PostPosted: Tue Oct 11, 2005 4:56 pm


We've all got them so let's share them. Break them down into as an artist and as a writer, so that if you do both you get to write down twice as many!

As a writer

Chuck Palahniuk If it wasn't for him, I doubt that very many if any of the others I list would be counted among my influences. The first writing by Palahniuk that I ever read were quotes by him in the booklet for the Fight Club DVD and I have to say that they still carry more weight with me than anything in the movie or the novel, although alot of the themes in Fight Club continue to inspire me, but I think the most important notion I got from him creatively was just how much you can pull out of real life when writing fiction. Some of the most outlandish, bizarre, and disturbing things in his books have really happened. If anyone has read my "Bibliophobia" entry on Spider's journal, the part of Haunted that ******** with me is completely true.

Warren Ellis Before I read Transmetropolitan, I thought journalism might be a fun back up plan. While I was reading Transmetropolitan I wanted to be nothing else. When I finished Transmetropolitan, I was a journalist.

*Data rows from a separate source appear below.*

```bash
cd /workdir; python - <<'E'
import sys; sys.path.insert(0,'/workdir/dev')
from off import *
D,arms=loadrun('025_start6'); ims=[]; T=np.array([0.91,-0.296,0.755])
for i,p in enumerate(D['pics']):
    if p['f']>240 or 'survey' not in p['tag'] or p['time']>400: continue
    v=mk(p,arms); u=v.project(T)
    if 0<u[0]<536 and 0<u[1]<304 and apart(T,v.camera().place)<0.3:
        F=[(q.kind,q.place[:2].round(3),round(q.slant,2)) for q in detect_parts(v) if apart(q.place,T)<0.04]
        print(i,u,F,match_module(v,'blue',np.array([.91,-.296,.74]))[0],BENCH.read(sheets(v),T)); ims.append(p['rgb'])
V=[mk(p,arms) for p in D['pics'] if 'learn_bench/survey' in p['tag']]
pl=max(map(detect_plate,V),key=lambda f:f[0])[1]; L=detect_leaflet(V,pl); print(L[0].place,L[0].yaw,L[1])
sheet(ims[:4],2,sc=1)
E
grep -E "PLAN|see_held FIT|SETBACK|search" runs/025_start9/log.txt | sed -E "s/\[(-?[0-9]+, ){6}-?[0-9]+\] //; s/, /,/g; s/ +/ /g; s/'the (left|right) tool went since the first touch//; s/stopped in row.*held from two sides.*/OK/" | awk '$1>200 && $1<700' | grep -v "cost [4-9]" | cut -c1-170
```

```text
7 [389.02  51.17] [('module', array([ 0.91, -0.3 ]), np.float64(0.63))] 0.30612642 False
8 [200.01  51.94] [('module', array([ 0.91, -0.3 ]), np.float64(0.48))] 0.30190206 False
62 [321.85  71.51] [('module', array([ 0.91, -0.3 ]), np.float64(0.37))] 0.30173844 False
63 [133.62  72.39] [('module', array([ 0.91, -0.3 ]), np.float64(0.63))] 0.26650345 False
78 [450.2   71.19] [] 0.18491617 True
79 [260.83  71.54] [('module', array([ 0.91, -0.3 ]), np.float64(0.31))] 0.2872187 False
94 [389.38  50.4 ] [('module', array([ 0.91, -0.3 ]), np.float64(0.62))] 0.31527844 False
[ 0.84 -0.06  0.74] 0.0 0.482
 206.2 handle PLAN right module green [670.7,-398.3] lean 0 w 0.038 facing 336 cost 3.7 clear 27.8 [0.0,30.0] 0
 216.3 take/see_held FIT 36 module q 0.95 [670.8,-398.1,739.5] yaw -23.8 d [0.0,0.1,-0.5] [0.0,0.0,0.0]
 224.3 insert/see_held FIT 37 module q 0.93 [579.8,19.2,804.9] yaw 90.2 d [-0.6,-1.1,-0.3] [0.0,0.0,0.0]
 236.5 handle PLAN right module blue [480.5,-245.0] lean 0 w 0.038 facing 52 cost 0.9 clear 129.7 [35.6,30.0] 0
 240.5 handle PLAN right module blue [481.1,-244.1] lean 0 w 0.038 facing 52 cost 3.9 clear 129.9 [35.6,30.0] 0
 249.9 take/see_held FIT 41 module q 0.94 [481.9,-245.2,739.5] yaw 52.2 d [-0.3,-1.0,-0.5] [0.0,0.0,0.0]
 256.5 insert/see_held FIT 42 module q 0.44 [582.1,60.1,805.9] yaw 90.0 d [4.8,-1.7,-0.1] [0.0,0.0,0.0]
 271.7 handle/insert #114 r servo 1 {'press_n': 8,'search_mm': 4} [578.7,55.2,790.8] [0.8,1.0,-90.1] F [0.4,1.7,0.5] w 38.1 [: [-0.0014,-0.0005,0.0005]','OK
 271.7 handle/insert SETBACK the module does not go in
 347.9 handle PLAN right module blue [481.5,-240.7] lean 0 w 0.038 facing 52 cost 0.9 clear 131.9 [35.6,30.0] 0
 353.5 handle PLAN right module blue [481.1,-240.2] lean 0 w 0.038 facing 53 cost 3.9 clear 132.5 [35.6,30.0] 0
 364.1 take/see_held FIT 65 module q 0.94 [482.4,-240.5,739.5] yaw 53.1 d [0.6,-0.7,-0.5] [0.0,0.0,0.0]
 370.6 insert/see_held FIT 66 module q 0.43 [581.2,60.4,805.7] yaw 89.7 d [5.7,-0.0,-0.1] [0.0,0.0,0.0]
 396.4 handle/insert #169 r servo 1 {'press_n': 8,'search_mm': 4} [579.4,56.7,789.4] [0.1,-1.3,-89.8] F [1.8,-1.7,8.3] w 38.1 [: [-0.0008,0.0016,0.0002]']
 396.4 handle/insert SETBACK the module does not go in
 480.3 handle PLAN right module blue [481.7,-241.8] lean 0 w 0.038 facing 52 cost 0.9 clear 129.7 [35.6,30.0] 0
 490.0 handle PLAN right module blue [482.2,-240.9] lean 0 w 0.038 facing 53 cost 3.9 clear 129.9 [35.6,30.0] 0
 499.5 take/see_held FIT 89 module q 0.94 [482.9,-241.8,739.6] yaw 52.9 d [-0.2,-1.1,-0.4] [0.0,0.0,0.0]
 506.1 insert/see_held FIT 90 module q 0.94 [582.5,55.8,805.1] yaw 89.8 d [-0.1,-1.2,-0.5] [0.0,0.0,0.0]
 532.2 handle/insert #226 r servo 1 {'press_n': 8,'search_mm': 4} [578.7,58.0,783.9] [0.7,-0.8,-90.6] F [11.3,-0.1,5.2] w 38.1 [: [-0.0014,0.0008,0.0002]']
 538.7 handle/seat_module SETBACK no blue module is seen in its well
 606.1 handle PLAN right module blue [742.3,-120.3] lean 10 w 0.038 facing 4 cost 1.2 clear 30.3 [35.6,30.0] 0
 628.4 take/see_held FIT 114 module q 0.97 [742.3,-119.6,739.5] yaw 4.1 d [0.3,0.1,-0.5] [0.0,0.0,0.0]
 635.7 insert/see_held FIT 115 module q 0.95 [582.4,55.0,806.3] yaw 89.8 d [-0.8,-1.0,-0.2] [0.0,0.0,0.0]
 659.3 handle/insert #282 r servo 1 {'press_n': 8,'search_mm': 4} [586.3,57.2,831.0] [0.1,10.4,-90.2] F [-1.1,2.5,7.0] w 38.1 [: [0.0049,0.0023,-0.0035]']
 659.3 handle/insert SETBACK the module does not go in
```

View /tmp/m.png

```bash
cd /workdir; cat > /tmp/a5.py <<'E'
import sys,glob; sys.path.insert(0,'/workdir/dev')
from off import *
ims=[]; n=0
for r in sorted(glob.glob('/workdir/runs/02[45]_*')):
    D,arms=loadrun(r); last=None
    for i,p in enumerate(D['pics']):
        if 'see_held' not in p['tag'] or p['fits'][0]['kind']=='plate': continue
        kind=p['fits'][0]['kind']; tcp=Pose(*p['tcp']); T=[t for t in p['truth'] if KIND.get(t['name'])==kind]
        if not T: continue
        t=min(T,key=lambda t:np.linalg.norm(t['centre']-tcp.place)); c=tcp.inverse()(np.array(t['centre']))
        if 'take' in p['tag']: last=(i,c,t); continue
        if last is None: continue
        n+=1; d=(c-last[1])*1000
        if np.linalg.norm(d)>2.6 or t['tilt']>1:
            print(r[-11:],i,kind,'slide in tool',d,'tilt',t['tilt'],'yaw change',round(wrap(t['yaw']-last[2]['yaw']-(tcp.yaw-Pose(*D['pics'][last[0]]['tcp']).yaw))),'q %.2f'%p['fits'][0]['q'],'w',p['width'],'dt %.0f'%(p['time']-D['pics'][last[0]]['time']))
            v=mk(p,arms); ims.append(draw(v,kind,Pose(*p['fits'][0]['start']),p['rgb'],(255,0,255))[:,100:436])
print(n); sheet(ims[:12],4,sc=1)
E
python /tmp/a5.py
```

Kinji Fukasaku Before I saw Battle Royale I would dream of being able to make something compelling, dramatic, affecting, and brutally violent. After I saw Battle Royale, I understood that I could do it, that one can achieve far more using violence than one would expect or is used to seeing.

Hunter S Thompson Although I've read embarassingly little of his works, his influence is likely the most apparent in my writing, especially my blogging. Gonzo journalism is a powerful tool that I embrace. It's all about injecting your personality and your experiences into your writing although I suspect that my style is closer to Tom Wolfe's New Journalism. Maybe I'm a Post-New Journalist or a Post Journalist or something.

Quentin Tarantino/Brian K Vaughan I'm putting these two together because they influence me for the same reason, which is how they play with the order of events in their work. With the exception of his guest bit in Sin City, everything that I've seen from Tarantino is non linear in terms of the order of events, which is a device that Vaughan uses to great effect in Y: The Last Man and something I'm experimenting with myself. It ain't easy. A movie that used this idea brilliantly was Hero.

As an artist

David Mack His "Echo" arc on Daredevil was the first time that I ever saw mixed media used in a comic book and I fell in love with it instantly. It really changed how I see comics in that they're not a style but a medium. A comic book is just pictures that tell a story, you can use whatever you want to make those pictures.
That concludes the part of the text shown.